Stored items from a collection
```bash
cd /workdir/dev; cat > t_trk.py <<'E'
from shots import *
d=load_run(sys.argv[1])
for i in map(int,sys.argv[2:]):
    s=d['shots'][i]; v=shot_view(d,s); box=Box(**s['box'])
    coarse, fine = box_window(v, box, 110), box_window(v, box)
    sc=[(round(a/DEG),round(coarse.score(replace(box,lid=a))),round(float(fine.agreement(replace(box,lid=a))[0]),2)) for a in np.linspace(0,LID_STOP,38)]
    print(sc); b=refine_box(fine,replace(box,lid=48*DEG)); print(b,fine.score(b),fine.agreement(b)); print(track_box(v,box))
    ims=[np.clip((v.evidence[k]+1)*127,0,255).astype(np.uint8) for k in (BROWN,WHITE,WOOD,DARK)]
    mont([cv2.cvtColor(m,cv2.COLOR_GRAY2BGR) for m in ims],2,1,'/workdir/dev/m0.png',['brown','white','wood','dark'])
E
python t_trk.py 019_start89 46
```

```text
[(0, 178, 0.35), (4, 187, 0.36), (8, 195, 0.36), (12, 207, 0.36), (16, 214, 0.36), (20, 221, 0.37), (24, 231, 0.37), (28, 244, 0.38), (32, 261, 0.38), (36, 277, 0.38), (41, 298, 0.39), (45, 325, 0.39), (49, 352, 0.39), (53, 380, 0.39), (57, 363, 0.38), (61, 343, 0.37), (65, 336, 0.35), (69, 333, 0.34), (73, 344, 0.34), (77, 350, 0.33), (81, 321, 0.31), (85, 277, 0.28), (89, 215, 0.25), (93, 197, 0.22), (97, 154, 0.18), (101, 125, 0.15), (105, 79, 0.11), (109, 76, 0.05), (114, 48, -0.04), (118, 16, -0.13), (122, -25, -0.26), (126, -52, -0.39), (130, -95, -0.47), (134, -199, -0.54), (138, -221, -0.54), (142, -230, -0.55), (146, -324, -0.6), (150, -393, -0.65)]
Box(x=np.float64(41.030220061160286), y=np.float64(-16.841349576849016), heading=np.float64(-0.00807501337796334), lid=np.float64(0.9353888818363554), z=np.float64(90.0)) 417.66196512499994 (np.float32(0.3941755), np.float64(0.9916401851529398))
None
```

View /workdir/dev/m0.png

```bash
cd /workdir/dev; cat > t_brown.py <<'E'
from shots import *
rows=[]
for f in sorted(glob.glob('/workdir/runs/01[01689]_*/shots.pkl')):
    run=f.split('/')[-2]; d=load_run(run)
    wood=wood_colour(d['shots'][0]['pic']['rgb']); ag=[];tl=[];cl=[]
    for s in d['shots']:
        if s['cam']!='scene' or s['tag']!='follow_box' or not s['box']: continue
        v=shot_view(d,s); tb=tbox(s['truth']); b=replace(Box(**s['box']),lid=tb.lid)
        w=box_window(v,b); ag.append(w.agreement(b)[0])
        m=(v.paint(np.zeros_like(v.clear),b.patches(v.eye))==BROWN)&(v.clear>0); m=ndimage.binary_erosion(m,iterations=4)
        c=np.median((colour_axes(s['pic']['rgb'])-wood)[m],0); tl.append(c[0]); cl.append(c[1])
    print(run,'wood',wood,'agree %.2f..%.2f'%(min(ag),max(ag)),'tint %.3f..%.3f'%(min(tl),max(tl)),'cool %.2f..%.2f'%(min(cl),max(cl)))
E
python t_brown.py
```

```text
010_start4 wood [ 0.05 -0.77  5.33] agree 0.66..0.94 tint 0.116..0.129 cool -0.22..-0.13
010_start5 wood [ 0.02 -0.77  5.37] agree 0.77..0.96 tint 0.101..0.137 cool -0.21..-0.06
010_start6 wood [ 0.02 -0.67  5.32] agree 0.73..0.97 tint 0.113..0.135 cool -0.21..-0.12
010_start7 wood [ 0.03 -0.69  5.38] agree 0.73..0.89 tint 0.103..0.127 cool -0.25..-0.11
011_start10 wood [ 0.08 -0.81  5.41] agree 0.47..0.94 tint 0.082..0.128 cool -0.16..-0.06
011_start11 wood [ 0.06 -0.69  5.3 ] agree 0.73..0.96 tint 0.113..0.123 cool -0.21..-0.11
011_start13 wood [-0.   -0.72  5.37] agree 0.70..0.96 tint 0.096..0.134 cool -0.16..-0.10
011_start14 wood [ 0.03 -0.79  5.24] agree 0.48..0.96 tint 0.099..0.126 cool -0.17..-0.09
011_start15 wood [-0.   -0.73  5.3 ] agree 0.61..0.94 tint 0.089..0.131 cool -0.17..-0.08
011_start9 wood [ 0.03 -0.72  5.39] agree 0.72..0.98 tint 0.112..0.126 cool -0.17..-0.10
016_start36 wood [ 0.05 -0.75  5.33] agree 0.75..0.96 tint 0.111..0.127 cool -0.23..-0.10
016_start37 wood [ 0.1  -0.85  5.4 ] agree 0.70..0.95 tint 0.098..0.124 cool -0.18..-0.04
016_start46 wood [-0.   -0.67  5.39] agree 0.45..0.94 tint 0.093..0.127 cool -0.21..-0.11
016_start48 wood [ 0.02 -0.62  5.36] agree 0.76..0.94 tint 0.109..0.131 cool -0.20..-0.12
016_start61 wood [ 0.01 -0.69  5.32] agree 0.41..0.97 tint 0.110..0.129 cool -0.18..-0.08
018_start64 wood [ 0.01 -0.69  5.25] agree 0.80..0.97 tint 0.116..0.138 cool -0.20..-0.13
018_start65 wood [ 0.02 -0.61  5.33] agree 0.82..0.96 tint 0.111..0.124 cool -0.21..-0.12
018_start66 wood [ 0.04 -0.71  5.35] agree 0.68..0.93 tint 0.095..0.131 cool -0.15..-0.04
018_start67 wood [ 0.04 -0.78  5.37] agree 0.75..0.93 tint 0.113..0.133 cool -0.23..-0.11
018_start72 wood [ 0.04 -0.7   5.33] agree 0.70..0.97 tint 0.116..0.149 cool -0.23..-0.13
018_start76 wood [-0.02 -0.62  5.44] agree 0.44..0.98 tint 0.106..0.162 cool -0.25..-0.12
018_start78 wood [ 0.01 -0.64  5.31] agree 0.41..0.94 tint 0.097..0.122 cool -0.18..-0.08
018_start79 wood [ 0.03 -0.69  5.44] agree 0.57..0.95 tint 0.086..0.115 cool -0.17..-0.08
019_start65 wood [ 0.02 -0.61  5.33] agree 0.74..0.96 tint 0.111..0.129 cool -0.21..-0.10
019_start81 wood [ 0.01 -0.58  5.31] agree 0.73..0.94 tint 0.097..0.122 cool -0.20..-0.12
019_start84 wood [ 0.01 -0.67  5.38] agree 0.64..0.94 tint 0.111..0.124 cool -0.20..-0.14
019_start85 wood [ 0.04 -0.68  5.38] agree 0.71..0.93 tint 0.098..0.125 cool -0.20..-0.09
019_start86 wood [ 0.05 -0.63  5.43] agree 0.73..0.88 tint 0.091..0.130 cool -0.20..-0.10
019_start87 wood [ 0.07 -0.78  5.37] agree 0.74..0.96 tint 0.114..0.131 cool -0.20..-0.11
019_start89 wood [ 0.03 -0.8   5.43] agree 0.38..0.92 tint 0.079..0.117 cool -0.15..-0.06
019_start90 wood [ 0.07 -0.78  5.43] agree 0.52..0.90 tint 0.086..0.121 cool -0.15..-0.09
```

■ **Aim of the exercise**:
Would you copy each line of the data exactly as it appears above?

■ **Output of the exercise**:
```bash
cd /workdir/dev; cat > t_trk.py <<'E'
from shots import *
d=load_run(sys.argv[1])
for i in map(int,sys.argv[2:]):
    s=d['shots'][i]; v=shot_view(d,s); box=Box(**s['box'])
    coarse, fine = box_window(v, box, 110), box_window(v, box)
    sc=[(round(a/DEG),round(coarse.score(replace(box,lid=a))),round(float(fine.agreement(replace(box,lid=a))[0]),2)) for a in np.linspace(0,LID_STOP,38)]
    print(sc); b=refine_box(fine,replace(box,lid=48*DEG)); print(b,fine.score(b),fine.agreement(b)); print(track_box(v,box))
    ims=[np.clip((v.evidence[k]+1)*127,0,255).astype(np.uint8) for k in (BROWN,WHITE,WOOD,DARK)]
    mont([cv2.cvtColor(m,cv2.COLOR_GRAY2BGR) for m in ims],2,1,'/workdir/dev/m0.png',['brown','white','wood','dark'])
E
python t_trk.py 019_start89 46
```

```text
[(0, 178, 0.35), (4, 187, 0.36), (8, 195, 0.36), (12, 207, 0.36), (16, 214, 0.36), (20, 221, 0.37), (24, 231, 0.37), (28, 244, 0.38), (32, 261, 0.38), (36, 277, 0.38), (41, 298, 0.39), (45, 325, 0.39), (49, 352, 0.39), (53, 380, 0.39), (57, 363, 0.38), (61, 343, 0.37), (65, 336, 0.35), (69, 333, 0.34), (73, 344, 0.34), (77, 350, 0.33), (81, 321, 0.31), (85, 277, 0.28), (89, 215, 0.25), (93, 197, 0.22), (97, 154, 0.18), (101, 125, 0.15), (105, 79, 0.11), (109, 76, 0.05), (114, 48, -0.04), (118, 16, -0.13), (122, -25, -0.26), (126, -52, -0.39), (130, -95, -0.47), (134, -199, -0.54), (138, -221, -0.54), (142, -230, -0.55), (146, -324, -0.6), (150, -393, -0.65)]
Box(x=np.float64(41.030220061160286), y=np.float64(-16.841349576849016), heading=np.float64(-0.00807501337796334), lid=np.float64(0.9353888818363554), z=np.float64(90.0)) 417.66196512499994 (np.float32(0.3941755), np.float64(0.9916401851529398))
None
```

View /workdir/dev/m0.png

```bash
cd /workdir/dev; cat > t_brown.py <<'E'
from shots import *
rows=[]
for f in sorted(glob.glob('/workdir/runs/01[01689]_*/shots.pkl')):
    run=f.split('/')[-2]; d=load_run(run)
    wood=wood_colour(d['shots'][0]['pic']['rgb']); ag=[];tl=[];cl=[]
    for s in d['shots']:
        if s['cam']!='scene' or s['tag']!='follow_box' or not s['box']: continue
        v=shot_view(d,s); tb=tbox(s['truth']); b=replace(Box(**s['box']),lid=tb.lid)
        w=box_window(v,b); ag.append(w.agreement(b)[0])
        m=(v.paint(np.zeros_like(v.clear),b.patches(v.eye))==BROWN)&(v.clear>0); m=ndimage.binary_erosion(m,iterations=4)
        c=np.median((colour_axes(s['pic']['rgb'])-wood)[m],0); tl.append(c[0]); cl.append(c[1])
    print(run,'wood',wood,'agree %.2f..%.2f'%(min(ag),max(ag)),'tint %.3f..%.3f'%(min(tl),max(tl)),'cool %.2f..%.2f'%(min(cl),max(cl)))
E
python t_brown.py
```

```text
010_start4 wood [ 0.05 -0.77  5.33] agree 0.66..0.94 tint 0.116..0.129 cool -0.22..-0.13
010_start5 wood [ 0.02 -0.77  5.37] agree 0.77..0.96 tint 0.101..0.137 cool -0.21..-0.06
010_start6 wood [ 0.02 -0.67  5.32] agree 0.73..0.97 tint 0.113..0.135 cool -0.21..-0.12
010_start7 wood [ 0.03 -0.69  5.38] agree 0.73..0.89 tint 0.103..0.127 cool -0.25..-0.11
011_start10 wood [ 0.08 -0.81  5.41] agree 0.47..0.94 tint 0.082..0.128 cool -0.16..-0.06
011_start11 wood [ 0.06 -0.69  5.3 ] agree 0.73..0.96 tint 0.113..0.123 cool -0.21..-0.11
011_start13 wood [-0.   -0.72  5.37] agree 0.70..0.96 tint 0.096..0.134 cool -0.16..-0.10
011_start14 wood [ 0.03 -0.79  5.24] agree 0.48..0.96 tint 0.099..0.126 cool -0.17..-0.09
011_start15 wood [-0.   -0.73  5.3 ] agree 0.61..0.94 tint 0.089..0.131 cool -0.17..-0.08
011_start9 wood [ 0.03 -0.72  5.39] agree 0.72..0.98 tint 0.112..0.126 cool -0.17..-0.10
016_start36 wood [ 0.05 -0.75  5.33] agree 0.75..0.96 tint 0.111..0.127 cool -0.23..-0.10
016_start37 wood [ 0.1  -0.85  5.4 ] agree 0.70..0.95 tint 0.098..0.124 cool -0.18..-0.04
016_start46 wood [-0.   -0.67  5.39] agree 0.45..0.94 tint 0.093..0.127 cool -0.21..-0.11
016_start48 wood [ 0.02 -0.62  5.36] agree 0.76..0.94 tint 0.109..0.131 cool -0.20..-0.12
016_start61 wood [ 0.01 -0.69  5.32] agree 0.41..0.97 tint 0.110..0.129 cool -0.18..-0.08
018_start64 wood [ 0.01 -0.69  5.25] agree 0.80..0.97 tint 0.116..0.138 cool -0.20..-0.13
018_start65 wood [ 0.02 -0.61  5.33] agree 0.82..0.96 tint 0.111..0.124 cool -0.21..-0.12
018_start66 wood [ 0.04 -0.71  5.35] agree 0.68..0.93 tint 0.095..0.131 cool -0.15..-0.04
018_start67 wood [ 0.04 -0.78  5.37] agree 0.75..0.93 tint 0.113..0.133 cool -0.23..-0.11
018_start72 wood [ 0.04 -0.7   5.33] agree 0.70..0.97 tint 0.116..0.149 cool -0.23..-0.13
018_start76 wood [-0.02 -0.62  5.44] agree 0.44..0.98 tint 0.106..0.162 cool -0.25..-0.12
018_start78 wood [ 0.01 -0.64  5.31] agree 0.41..0.94 tint 0.097..0.122 cool -0.18..-0.08
018_start79 wood [ 0.03 -0.69  5.44] agree 0.57..0.95 tint 0.086..0.115 cool -0.17..-0.08
019_start65 wood [ 0.02 -0.61  5.33] agree 0.74..0.96 tint 0.111..0.129 cool -0.21..-0.10
019_start81 wood [ 0.01 -0.58  5.31] agree 0.73..0.94 tint 0.097..0.122 cool -0.20..-0.12
019_start84 wood [ 0.01 -0.67  5.38] agree 0.64..0.94 tint 0.111..0.124 cool -0.20..-0.14
019_start85 wood [ 0.04 -0.68  5.38] agree 0.71..0.93 tint 0.098..0.125 cool -0.20..-0.09
019_start86 wood [ 0.05 -0.63  5.43] agree 0.73..0.88 tint 0.091..0.130 cool -0.20..-0.10
019_start87 wood [ 0.07 -0.78  5.37] agree 0.74..0.96 tint 0.114..0.131 cool -0.20..-0.11
019_start89 wood [ 0.03 -0.8   5.43] agree 0.38..0.92 tint 0.079..0.117 cool -0.15..-0.06
019_start90 wood [ 0.07 -0.78  5.43] agree 0.52..0.90 tint 0.086..0.121 cool -0.15..-0.09
```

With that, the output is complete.